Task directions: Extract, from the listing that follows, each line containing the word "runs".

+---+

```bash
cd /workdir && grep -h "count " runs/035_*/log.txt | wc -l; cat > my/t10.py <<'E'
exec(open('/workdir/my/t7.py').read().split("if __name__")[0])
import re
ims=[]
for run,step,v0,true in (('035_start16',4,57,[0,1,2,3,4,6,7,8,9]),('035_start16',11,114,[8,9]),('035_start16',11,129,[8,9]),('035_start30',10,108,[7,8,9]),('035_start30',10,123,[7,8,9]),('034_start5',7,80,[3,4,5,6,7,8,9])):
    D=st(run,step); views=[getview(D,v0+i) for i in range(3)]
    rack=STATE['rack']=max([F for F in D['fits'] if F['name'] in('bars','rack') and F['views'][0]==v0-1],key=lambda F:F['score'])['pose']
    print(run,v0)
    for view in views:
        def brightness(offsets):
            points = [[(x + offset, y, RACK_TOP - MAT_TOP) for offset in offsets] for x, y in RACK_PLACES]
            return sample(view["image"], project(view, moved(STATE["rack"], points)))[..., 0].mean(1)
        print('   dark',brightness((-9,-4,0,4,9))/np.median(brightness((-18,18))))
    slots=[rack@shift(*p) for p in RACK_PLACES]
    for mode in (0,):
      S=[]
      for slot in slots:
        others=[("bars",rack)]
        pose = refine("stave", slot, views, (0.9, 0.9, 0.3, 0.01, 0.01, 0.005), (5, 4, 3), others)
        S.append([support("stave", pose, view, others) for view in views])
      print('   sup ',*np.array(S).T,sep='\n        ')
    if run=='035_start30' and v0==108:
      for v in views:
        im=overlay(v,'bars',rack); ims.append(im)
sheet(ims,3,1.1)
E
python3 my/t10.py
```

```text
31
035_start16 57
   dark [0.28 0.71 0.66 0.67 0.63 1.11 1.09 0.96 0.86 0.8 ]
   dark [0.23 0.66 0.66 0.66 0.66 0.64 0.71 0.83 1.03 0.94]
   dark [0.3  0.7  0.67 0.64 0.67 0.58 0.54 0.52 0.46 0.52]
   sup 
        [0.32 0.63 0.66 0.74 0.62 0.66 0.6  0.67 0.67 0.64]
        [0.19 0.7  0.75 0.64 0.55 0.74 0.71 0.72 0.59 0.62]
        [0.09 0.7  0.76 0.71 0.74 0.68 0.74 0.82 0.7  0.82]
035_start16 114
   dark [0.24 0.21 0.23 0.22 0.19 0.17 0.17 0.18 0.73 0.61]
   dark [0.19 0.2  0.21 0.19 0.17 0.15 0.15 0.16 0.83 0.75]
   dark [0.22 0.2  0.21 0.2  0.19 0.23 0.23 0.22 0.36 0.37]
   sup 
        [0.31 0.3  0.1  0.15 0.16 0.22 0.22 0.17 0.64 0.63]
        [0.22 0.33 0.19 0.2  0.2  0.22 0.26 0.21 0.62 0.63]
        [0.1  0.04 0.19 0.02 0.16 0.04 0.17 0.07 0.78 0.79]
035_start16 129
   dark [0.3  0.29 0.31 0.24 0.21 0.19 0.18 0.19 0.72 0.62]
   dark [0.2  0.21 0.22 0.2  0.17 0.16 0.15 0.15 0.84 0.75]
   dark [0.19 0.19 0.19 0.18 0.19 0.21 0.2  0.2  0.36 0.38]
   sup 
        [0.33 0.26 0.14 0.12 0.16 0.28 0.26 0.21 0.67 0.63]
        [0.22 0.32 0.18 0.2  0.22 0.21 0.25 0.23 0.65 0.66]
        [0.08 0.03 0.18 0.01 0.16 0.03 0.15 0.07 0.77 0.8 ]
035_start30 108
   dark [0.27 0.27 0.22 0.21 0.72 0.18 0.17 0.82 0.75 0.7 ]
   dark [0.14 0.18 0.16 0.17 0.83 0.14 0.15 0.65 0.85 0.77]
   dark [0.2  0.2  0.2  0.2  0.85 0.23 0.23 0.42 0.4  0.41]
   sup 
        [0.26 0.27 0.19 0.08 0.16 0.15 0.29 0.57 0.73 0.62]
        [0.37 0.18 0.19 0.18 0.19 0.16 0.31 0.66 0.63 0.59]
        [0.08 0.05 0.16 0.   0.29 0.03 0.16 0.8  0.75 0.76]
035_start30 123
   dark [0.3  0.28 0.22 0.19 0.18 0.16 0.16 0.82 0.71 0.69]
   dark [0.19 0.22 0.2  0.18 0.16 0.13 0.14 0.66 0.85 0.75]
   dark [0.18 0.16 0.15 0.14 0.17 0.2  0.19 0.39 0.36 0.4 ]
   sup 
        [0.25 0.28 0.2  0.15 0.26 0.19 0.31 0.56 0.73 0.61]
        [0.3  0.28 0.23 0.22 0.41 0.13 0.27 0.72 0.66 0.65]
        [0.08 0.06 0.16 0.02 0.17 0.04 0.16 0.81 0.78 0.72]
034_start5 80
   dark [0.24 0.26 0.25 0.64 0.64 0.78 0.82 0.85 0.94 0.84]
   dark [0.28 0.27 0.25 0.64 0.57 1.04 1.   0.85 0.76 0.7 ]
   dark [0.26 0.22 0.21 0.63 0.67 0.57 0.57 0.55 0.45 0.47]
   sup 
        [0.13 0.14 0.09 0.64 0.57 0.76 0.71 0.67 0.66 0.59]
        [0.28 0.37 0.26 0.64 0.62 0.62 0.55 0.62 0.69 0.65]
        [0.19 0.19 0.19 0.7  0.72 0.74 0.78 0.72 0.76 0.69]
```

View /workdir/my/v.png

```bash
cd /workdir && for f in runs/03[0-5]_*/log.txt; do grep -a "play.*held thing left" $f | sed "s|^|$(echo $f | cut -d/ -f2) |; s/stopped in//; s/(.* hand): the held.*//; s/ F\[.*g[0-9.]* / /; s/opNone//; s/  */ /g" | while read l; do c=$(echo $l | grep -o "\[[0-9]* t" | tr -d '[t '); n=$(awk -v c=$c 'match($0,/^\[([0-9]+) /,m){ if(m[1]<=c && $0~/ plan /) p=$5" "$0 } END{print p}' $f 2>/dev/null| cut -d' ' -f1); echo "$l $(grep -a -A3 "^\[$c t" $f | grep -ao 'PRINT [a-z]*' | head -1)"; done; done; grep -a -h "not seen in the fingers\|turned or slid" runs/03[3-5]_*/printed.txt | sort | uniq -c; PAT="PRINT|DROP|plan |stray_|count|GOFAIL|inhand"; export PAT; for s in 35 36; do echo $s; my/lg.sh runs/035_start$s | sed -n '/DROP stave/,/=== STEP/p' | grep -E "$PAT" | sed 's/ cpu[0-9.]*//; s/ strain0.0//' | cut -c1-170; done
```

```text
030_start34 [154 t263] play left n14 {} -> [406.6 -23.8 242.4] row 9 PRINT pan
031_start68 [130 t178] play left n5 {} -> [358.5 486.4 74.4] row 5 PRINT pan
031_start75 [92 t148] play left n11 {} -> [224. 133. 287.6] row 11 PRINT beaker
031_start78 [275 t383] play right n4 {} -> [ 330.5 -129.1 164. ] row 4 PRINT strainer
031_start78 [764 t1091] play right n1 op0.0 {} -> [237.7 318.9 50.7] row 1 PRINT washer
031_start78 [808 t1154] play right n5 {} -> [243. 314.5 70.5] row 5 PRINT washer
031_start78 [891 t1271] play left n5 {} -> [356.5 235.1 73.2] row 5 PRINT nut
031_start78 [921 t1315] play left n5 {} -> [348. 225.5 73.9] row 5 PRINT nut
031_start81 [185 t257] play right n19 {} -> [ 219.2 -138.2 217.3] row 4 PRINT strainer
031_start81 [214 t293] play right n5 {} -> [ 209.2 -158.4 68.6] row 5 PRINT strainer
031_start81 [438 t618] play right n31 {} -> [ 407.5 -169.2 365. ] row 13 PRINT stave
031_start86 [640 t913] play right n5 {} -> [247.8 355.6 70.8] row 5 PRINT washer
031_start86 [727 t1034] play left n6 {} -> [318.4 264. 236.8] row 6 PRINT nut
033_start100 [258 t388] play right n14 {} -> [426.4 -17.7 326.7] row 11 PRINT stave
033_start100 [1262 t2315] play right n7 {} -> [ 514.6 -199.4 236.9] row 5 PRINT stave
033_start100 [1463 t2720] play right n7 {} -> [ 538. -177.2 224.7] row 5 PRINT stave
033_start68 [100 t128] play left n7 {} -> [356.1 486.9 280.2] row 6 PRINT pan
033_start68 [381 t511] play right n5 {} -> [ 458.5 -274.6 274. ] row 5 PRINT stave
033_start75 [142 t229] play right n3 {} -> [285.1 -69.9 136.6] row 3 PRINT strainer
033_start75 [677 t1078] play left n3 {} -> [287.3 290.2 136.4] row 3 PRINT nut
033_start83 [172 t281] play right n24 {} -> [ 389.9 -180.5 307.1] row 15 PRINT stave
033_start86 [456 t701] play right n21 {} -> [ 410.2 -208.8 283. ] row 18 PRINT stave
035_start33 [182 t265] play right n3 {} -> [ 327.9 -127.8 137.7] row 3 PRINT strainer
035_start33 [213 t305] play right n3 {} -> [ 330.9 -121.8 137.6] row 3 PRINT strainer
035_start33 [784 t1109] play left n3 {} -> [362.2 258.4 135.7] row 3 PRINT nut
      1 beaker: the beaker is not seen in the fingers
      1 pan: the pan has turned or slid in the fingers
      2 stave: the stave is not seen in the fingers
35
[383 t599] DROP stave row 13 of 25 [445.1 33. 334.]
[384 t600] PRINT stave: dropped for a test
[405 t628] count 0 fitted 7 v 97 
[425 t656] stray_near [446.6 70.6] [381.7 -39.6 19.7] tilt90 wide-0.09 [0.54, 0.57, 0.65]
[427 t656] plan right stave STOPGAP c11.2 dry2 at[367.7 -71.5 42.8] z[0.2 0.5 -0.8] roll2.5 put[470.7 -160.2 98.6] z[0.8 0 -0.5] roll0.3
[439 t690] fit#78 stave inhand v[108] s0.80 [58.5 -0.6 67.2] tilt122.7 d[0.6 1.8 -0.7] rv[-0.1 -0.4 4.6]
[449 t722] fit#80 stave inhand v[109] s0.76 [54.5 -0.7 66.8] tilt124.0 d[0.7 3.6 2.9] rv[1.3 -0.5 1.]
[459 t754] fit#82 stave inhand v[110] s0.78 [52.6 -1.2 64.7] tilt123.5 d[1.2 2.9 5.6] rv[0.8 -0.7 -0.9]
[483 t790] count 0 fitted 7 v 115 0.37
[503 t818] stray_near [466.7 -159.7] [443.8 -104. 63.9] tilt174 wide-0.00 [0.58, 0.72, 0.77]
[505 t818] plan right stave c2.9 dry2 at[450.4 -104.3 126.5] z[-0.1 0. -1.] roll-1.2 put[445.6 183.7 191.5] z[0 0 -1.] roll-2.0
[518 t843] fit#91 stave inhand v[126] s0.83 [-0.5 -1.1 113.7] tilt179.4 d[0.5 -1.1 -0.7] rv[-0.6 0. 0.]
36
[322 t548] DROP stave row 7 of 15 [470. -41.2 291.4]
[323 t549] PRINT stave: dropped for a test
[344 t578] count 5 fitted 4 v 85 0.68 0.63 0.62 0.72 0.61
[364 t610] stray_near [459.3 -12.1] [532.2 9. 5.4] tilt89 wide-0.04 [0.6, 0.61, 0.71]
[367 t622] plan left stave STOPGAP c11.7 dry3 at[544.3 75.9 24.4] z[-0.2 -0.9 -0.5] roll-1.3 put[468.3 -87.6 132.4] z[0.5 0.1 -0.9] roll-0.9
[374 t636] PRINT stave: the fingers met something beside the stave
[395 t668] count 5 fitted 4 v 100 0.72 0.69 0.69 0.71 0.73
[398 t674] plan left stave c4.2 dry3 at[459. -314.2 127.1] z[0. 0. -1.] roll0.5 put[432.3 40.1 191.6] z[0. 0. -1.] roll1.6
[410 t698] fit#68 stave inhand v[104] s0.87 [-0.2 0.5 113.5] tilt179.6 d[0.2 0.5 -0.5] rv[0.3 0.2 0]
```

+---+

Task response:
cd /workdir && grep -h "count " runs/035_*/log.txt | wc -l; cat > my/t10.py <<'E'
cd /workdir && for f in runs/03[0-5]_*/log.txt; do grep -a "play.*held thing left" $f | sed "s|^|$(echo $f | cut -d/ -f2) |; s/stopped in//; s/(.* hand): the held.*//; s/ F\[.*g[0-9.]* / /; s/opNone//; s/  */ /g" | while read l; do c=$(echo $l | grep -o "\[[0-9]* t" | tr -d '[t '); n=$(awk -v c=$c 'match($0,/^\[([0-9]+) /,m){ if(m[1]<=c && $0~/ plan /) p=$5" "$0 } END{print p}' $f 2>/dev/null| cut -d' ' -f1); echo "$l $(grep -a -A3 "^\[$c t" $f | grep -ao 'PRINT [a-z]*' | head -1)"; done; done; grep -a -h "not seen in the fingers\|turned or slid" runs/03[3-5]_*/printed.txt | sort | uniq -c; PAT="PRINT|DROP|plan |stray_|count|GOFAIL|inhand"; export PAT; for s in 35 36; do echo $s; my/lg.sh runs/035_start$s | sed -n '/DROP stave/,/=== STEP/p' | grep -E "$PAT" | sed 's/ cpu[0-9.]*//; s/ strain0.0//' | cut -c1-170; done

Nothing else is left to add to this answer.